Cansu Özdemir, sozialpolitische Sprecherin der Fraktion DIE LINKE, dazu: „Dass in einer reichen Stadt wie Hamburg, Menschen von Obdachlosigkeit und Zwangsräumungen bedroht sind, wenn sie ihre Miete nicht mehr bezahlen können, ist sozialpolitisch unerträglich! Vor dem Hintergrund der sich immer mehr verschärfenden Wohnungsnot und der steigenden Obdachlosenzahlen muss der Senat Maßnahmen ergreifen, die die Zwangsräumungen verhindern und somit auch der Obdachlosigkeit vorbeugen.“

DIE LINKE in der Hamburgischen Bürgerschaft fordert den Senat unter anderem auf, die Zahl der Mitarbeiterinnen und Mitarbeiter in den Fachstellen aufzustocken, um ein „Frühwarnsystem“ einzurichten. Eine Zwangsräumung ohne vorherige Einschaltung einer bezirklichen Fachstelle muss unmöglich gemacht werden.

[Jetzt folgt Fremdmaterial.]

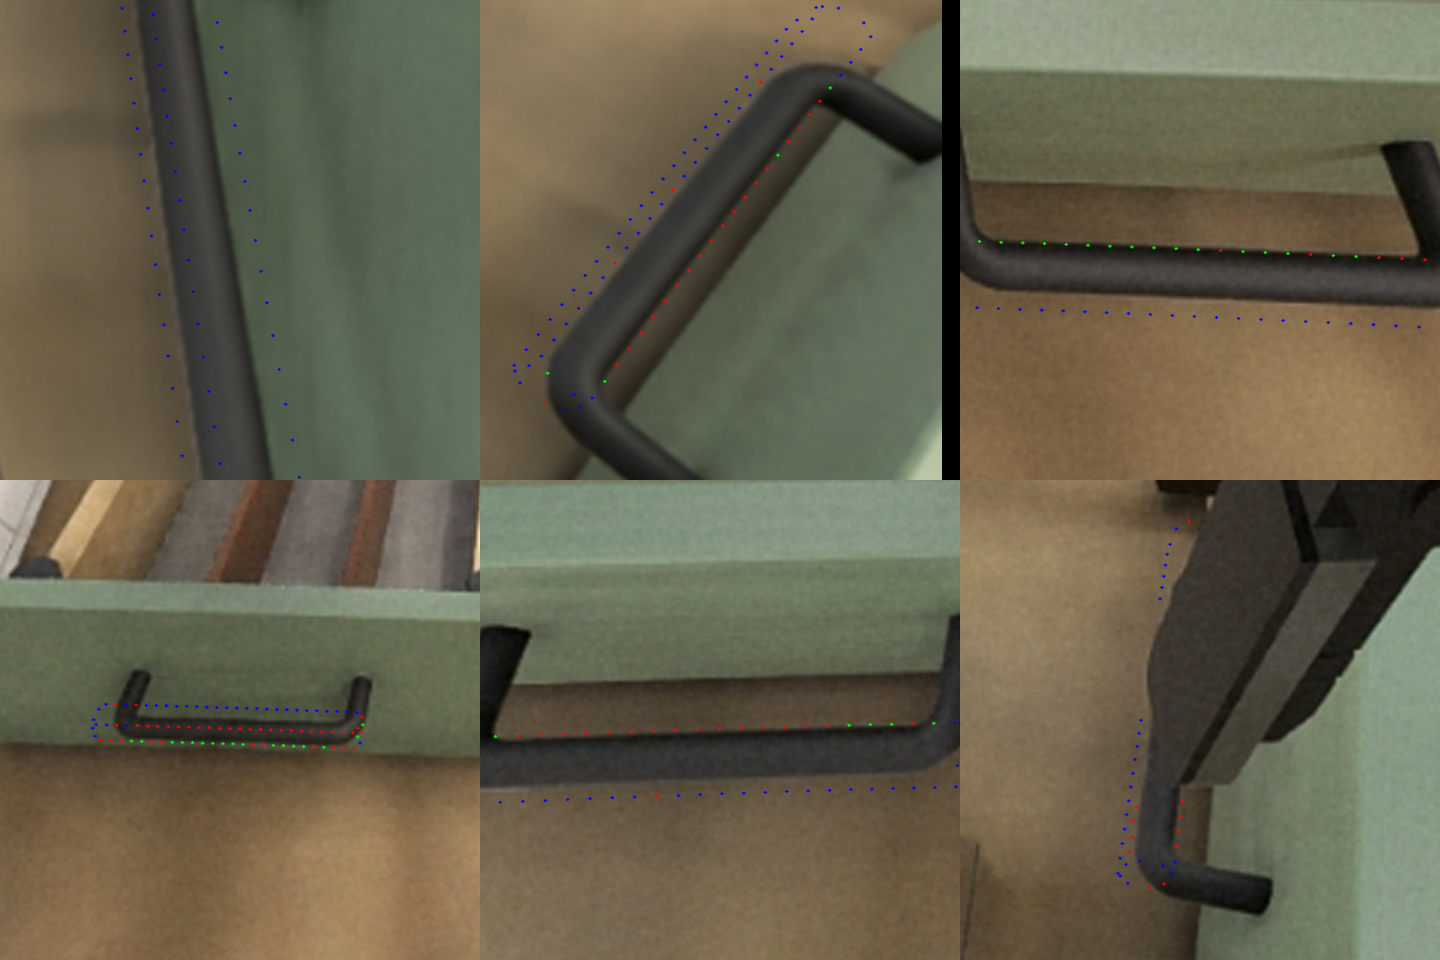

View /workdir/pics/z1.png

Heike Sudmann, wohnungspolitische Sprecherin der Fraktion DIE LINKE, ergänzt:  „Von den rund 4.000 Räumungsklagen in 2012 gingen über 1.000 auf das Konto des städtischen Wohnungsunternehmens SAGA GWG. Hier kann und muss die Stadt handeln. Sie darf nicht zulassen, dass Wohnungen geräumt werden, ohne dass Ersatzwohnraum für die Betroffenen zur Verfügung steht. Zwangsräumungen in die Obdachlosigkeit dürfen nicht stattfinden!“

Am kommenden Samstag findet in Hamburg erstmals eine vom „Bündnis Mietenwahnsinn stoppen!“ getragene Kundgebung gegen Zwangsräumungen statt.

Die Linksfraktion kritisiert nachdrücklich die Behinderungen bzw. die Nichtgenehmigung der Kundgebung gegen Zwangsräumungen seitens der Hamburger Polizei. Damit soll der überfällige Protest gegen ein anwachsendes soziales und für die Betroffenen dramatisches Problem unterlaufen werden.